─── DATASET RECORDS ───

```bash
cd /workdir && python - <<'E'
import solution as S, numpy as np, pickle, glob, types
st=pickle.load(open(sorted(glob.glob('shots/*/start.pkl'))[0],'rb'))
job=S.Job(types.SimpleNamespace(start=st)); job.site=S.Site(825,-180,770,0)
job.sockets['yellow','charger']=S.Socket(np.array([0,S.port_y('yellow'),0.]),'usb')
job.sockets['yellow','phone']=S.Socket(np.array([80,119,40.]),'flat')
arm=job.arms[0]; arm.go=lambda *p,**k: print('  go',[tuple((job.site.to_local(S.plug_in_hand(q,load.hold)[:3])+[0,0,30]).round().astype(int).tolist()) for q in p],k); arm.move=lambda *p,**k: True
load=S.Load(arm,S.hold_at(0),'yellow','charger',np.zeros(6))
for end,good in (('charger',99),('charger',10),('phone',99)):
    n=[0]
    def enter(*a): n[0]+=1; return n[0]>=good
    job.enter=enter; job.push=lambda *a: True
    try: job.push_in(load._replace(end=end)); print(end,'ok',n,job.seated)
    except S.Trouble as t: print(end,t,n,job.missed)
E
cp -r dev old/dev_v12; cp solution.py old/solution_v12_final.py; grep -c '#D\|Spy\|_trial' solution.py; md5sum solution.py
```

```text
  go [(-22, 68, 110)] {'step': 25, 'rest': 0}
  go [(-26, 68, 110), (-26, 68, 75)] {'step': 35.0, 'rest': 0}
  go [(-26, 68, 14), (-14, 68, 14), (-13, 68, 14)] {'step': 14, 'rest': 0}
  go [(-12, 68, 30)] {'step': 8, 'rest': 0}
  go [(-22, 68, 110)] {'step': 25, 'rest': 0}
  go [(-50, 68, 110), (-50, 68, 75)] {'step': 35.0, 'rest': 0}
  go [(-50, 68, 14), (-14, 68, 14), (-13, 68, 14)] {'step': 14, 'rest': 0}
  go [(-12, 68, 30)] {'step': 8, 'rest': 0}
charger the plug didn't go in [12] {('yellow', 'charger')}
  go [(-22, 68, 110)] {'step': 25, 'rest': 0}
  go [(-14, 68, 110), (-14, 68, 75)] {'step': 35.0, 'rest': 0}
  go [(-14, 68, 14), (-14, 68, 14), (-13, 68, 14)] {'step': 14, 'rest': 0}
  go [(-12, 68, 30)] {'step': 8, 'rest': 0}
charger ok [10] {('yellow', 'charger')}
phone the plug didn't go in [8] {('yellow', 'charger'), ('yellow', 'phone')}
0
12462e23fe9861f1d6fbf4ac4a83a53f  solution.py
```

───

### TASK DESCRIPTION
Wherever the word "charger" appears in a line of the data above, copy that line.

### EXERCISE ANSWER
job.sockets['yellow','charger']=S.Socket(np.array([0,S.port_y('yellow'),0.]),'usb')
load=S.Load(arm,S.hold_at(0),'yellow','charger',np.zeros(6))
for end,good in (('charger',99),('charger',10),('phone',99)):
charger the plug didn't go in [12] {('yellow', 'charger')}
charger ok [10] {('yellow', 'charger')}
phone the plug didn't go in [8] {('yellow', 'charger'), ('yellow', 'phone')}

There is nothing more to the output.